Walking With Horizontal Head Turns Is Impaired in Persons With Early-Stage Multiple Sclerosis Showing Normal Locomotion

Ilaria Carpinella; Elisa Gervasoni; Denise Anastasi; Rachele Di Giovanni; Andrea Tacchino; Giampaolo Brichetto; Paolo Confalonieri; Claudio Solaro; Marco Rovaris; Maurizio Ferrarin; Davide Cattaneo

doi:10.3389/fneur.2021.821640

Walking With Horizontal Head Turns Is Impaired in Persons With Early-Stage Multiple Sclerosis Showing Normal Locomotion

Front Neurol. 2022 Jan 28:12:821640. doi: 10.3389/fneur.2021.821640. eCollection 2021.

Affiliations

¹ IRCSS Fondazione Don Carlo Gnocchi, Milan, Italy.
² Centro di Recupero e Rieducazione Funzionale (CRRF) Mons. Luigi Novarese, Moncrivello, Italy.
³ Italian Multiple Sclerosis Foundation, Scientific Research Area, Genoa, Italy.
⁴ IRCCS Foundation "Carlo Besta" Neurological Institute, Milan, Italy.
⁵ Department of Physiopathology and Transplants, University of Milan, Milan, Italy.

Abstract

Background: Turning the head while walking (an action often required during daily living) is particularly challenging to maintain balance. It can therefore potentially reveal subtle impairments in early-stage people with multiple sclerosis who still show normal locomotion (NW-PwMS). This would help in identifying those subjects who can benefit from early preventive exercise aimed at slowing the MS-related functional decline.

Objectives: To analyze if the assessment of walking with horizontal head turns (WHHT) through inertial sensors can discriminate between healthy subjects (HS) and NW-PwMS and between NW-PwMS subgroups. To assess if the discriminant ability of the instrumented WHHT is higher compared to clinical scores. To assess the concurrent validity of the sensor-based metrics.

Methods: In this multicenter study, 40 HS and 59 NW-PwMS [Expanded Disability Status Scale (EDSS) ≤ 2.5, disease duration ≤ 5 years] were tested. Participants executed Item-6 of the Fullerton Advanced Balance scale-short (FAB-s) wearing three inertial sensors on the trunk and ankles. The item required to horizontally turn the head at a beat of the metronome (100 bpm) while walking. Signals of the sensors were processed to compute spatiotemporal, regularity, symmetry, dynamic stability, and trunk sway metrics descriptive of WHHT.

Results: Mediolateral regularity, anteroposterior symmetry, and mediolateral stability were reduced in NW-PwMS vs. HS (p ≤ 0.001), and showed moderate discriminant ability (area under the receiver operator characteristic curve [AUC]: 0.71-0.73). AP symmetry and ML stability were reduced (p ≤ 0.026) in EDSS: 2-2.5 vs. EDSS: 0-1.5 subgroup (AUC: 0.69-0.70). The number of NW-PwMS showing at least one abnormal instrumented metric (68%) was larger (p ≤ 0.002) than the number of participants showing abnormal FAB-s-Item6 (32%) and FAB-s clinical scores (39%). EDSS: 2-2.5 subgroup included more individuals showing abnormal instrumented metrics (86%) compared to EDSS: 0-1.5 subgroup (57%). The instrumented metrics significantly correlated with FAB-s-Item6 and FAB-s scores (|Spearman's r _s | ≥ 0.37, p < 0.001), thus demonstrating their concurrent validity.

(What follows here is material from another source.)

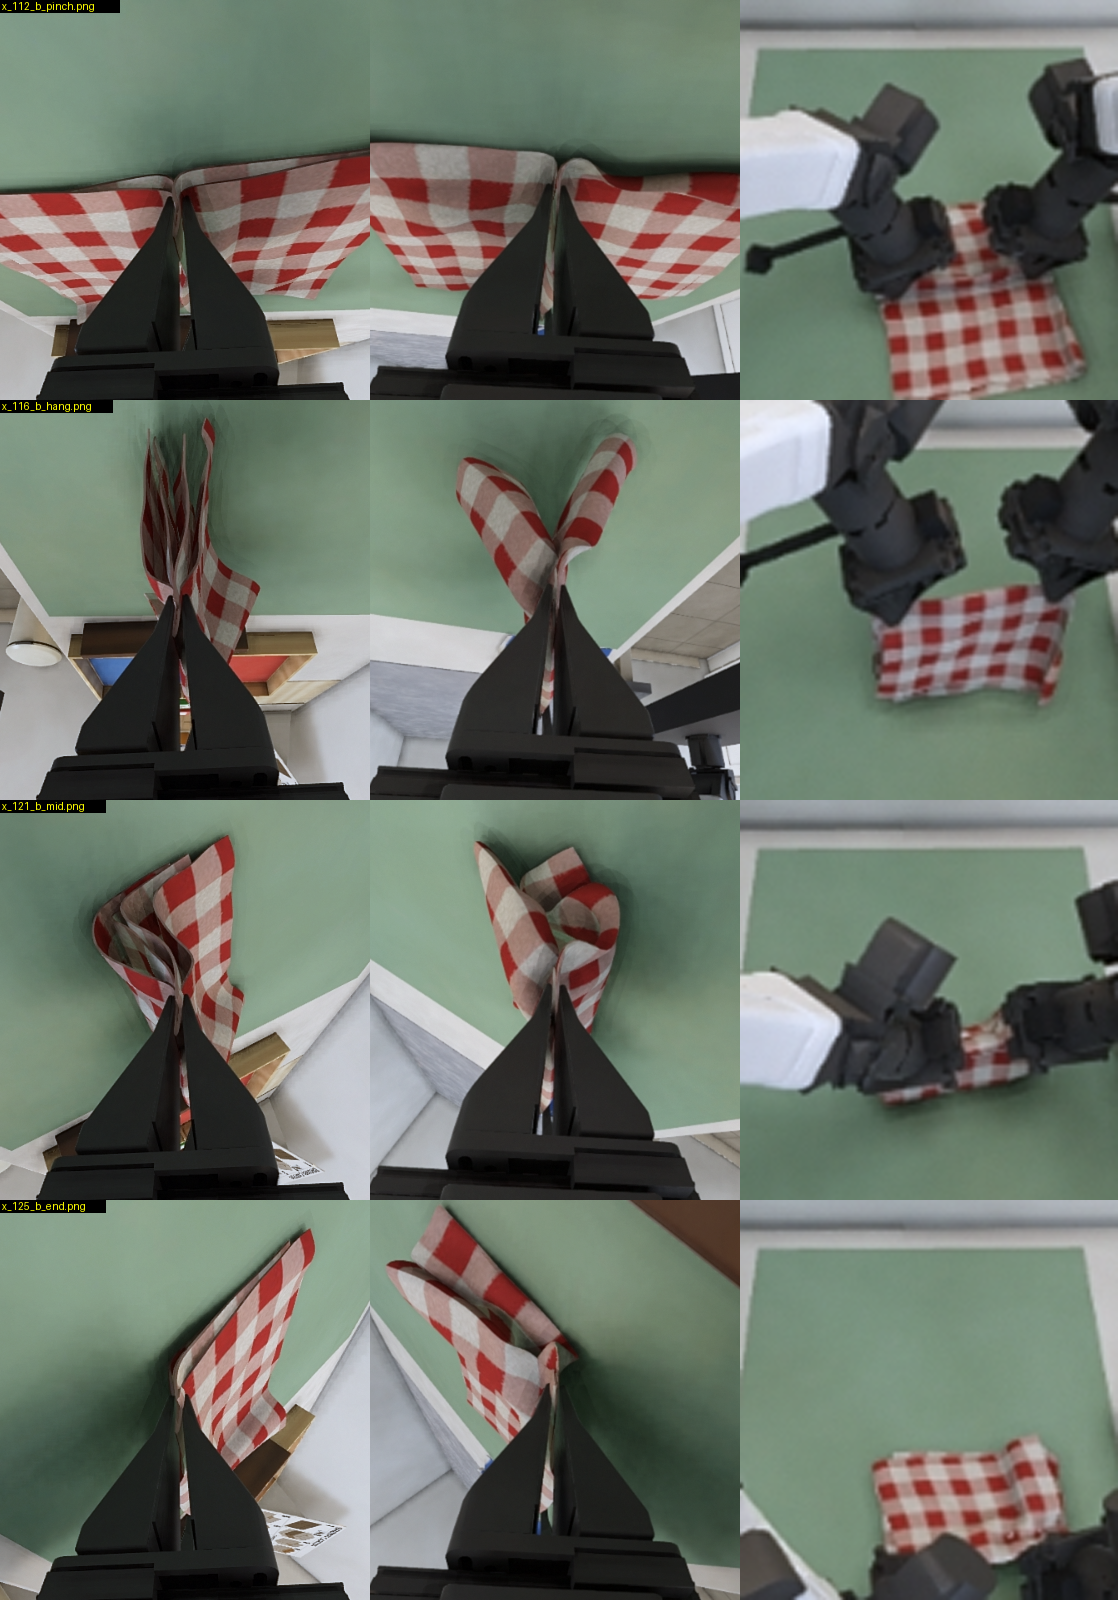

Conclusion: The instrumented assessment of WHHT provided valid objective metrics that discriminated, with higher sensitivity than clinical scores, between HS and NW-PwMS and between EDSS subgroups. The method is a promising tool to complement clinical evaluation, and reveal subclinical impairments in persons who can benefit from early preventive rehabilitative interventions.

Keywords: dynamic balance; instrumented assessment; multiple sclerosis; rehabilitation outcome assessment; wearable inertial sensors.